Ezéchiel 20, 27-44

L’expérience de Dieu chez sainte Elizabeth de Hongrie

André Vauchez

Histoire des saints et de la sainteté chrétienne, Tome VI, p. 128s

 

On se ferait une fausse idée de sainte Elizabeth de Hongrie en voyant dans sa charité la simple expression d’un tempérament généreux ou d’une douceur naturelle. Cette femme pouvait être dure et on l’accusa de l’être lorsqu’elle se sépara de ses enfants pour mieux servir les déshérités, ou encore lorsqu’elle accueillit sans verser de larmes les restes de son époux ramenés d’Italie. Au-delà de ces questions de caractère, il est certain que ses comportements, qui l’ont fait traiter de folle par certains de ses proches, ne trouvent leur explication que dans une expérience religieuse très profonde. A partir de la fin du XIII° siècle, ont circulé dans toute la chrétienté des révélations attribuées à sainte Elizabeth, dont l’authenticité est plus que douteuse. Mais il est significatif que l’on ait admis, sans discussion, que son intimité avec Dieu était telle qu’elle aurait pu recevoir de lui des messages particuliers. Nous sommes malheureusement bien moins renseignés sur la vie spirituelle de sainte Elizabeth que sur ses bonnes œuvres, mais ce que nous en disent ses compagnes, Guda et Isentrude, suffit à suggérer qu’elle fut une authentique mystique. Non contente de prier jour et nuit, elle entretenait avec le Seigneur un dialogue confiante et intime, marqué par des rires, des pleurs et des chants d’action de grâces. Le Christ est pour elle une personne vivante dont elle reçoit des consolations dans ses épreuves et auquel elle demande une protection particulière lorsque tous ceux qui auraient dû la soutenir la persécutent. Ayant tout laissé pour le Christ, elle aspire à s’unir à lui, comme en témoigne le passage suivant de la déposition des servantes : Elle resta longtemps dans un profond silence, ne prononçant pas un seul mot ; enfin ces paroles lui échappèrent tout à coup : Oui, Seigneur, vous voulez être avec moi, et je veux être avec vous et n’être jamais séparée de vous. Plus tard, elles lui demandèrent de leur dire, pour l’honneur de Dieu et pour leur édification, ce qu’elle avait vu. Elle se laissa convaincre par leur importunité : J’ai vu, leur dit-elle, le ciel ouvert et Jésus se penchant vers moi avec une extrême bonté, me montrant le visage le plus ouvert. J’étais inondée d’une joie ineffable de le voir ; quand il se retirait, j’étais accablée d’une grande tristesse ; alors il eut pitié de moi et me réjouit encore une fois de la vue de son visage,et me dit : Si tu veux être à moi, je veux bien être à toi.

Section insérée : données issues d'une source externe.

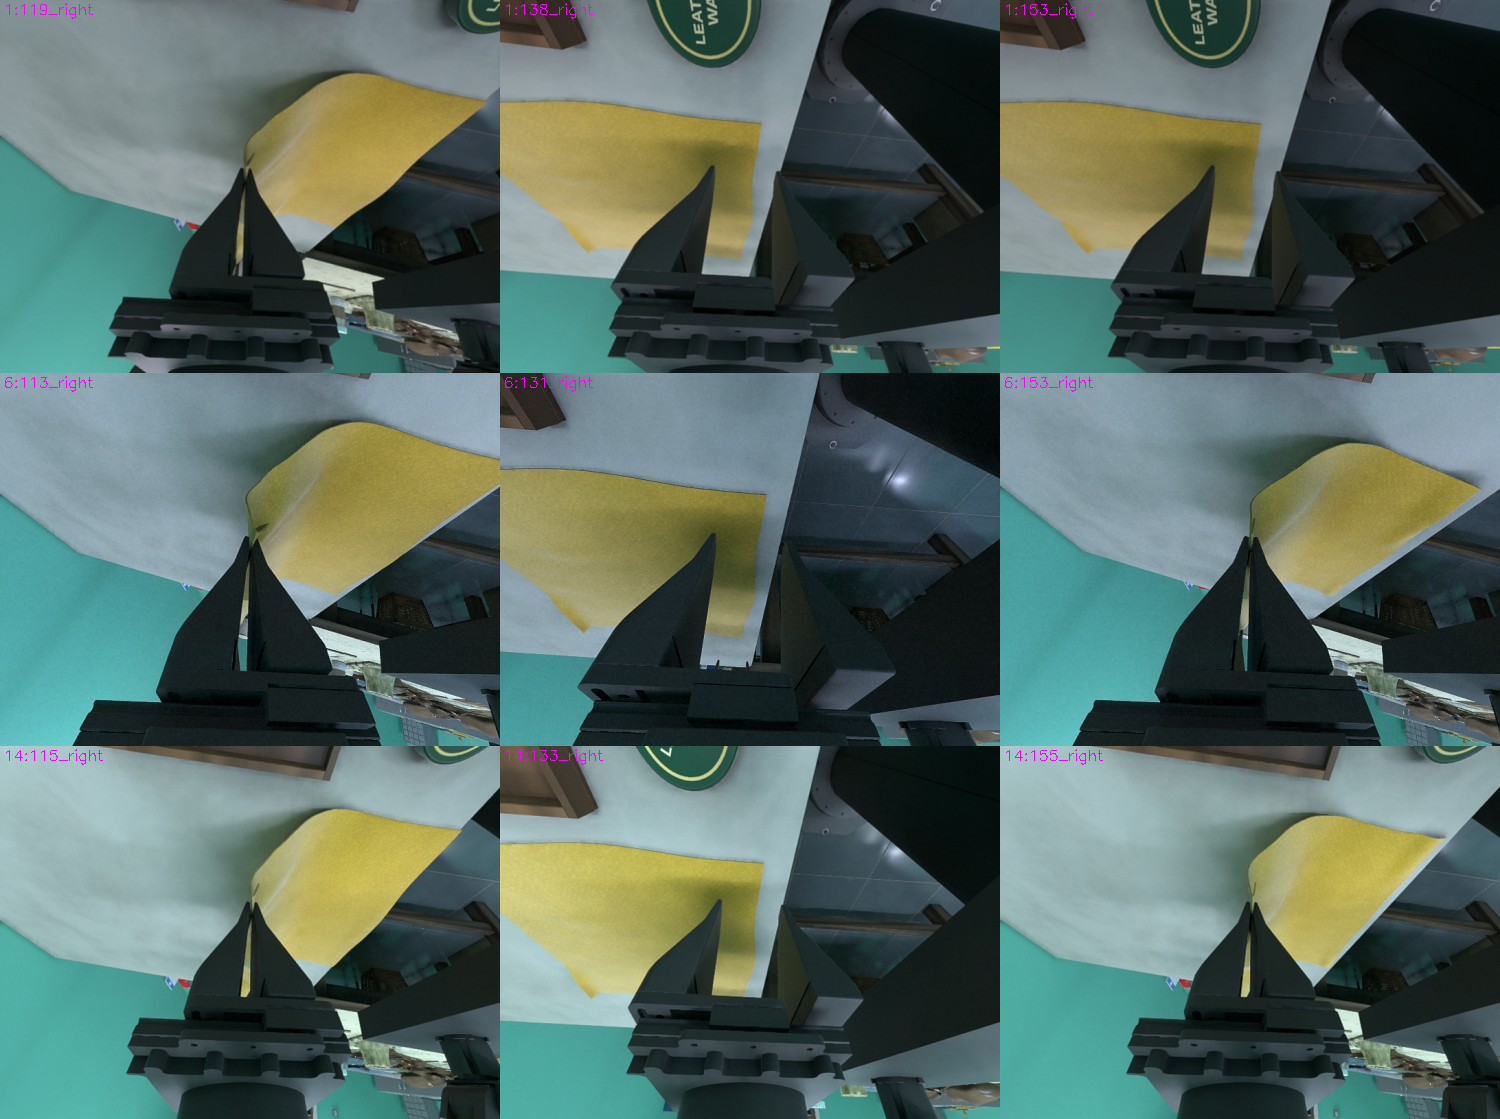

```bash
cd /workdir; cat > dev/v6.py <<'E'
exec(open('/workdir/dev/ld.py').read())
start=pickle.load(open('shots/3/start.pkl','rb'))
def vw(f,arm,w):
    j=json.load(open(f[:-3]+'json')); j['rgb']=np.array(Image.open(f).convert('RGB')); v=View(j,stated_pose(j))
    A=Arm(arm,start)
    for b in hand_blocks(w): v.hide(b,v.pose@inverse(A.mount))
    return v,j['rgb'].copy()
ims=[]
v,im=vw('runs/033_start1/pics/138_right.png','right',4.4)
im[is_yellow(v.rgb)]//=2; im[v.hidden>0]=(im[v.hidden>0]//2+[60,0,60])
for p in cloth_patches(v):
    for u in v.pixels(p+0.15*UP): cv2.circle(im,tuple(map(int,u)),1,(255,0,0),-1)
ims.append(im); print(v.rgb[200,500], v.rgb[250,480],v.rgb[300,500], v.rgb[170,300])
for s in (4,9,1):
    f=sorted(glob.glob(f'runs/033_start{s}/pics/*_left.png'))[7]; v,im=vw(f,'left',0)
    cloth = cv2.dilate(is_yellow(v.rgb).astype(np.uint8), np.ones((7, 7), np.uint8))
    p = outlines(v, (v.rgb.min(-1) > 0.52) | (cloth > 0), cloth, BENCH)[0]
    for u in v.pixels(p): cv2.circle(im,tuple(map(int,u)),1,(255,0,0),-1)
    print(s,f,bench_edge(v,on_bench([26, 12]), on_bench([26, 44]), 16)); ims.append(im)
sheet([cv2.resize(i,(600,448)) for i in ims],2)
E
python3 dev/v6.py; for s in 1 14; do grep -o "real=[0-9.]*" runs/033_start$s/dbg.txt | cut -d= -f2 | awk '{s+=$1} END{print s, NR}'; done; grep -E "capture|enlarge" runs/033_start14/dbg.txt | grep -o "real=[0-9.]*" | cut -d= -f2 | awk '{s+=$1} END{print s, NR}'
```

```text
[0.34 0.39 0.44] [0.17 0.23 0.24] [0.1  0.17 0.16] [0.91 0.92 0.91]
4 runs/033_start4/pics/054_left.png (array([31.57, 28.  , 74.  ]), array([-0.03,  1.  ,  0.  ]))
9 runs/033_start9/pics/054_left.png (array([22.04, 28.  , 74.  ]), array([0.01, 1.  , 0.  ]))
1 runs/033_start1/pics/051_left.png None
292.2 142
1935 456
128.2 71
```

Dans un langage qui est celui de l’amour courtois, ce dialogue de l’amant et de l’âme aimée atteste la profondeur de sa relation à Dieu, consolateur des affligés, qui se manifesta une dernière fois au moment de sa mort, lorsqu’elle déclara, juste avant de s’endormir dans la paix : Le moment arrive où le Dieu tout-puissant appelle ses amis aux noces célestes.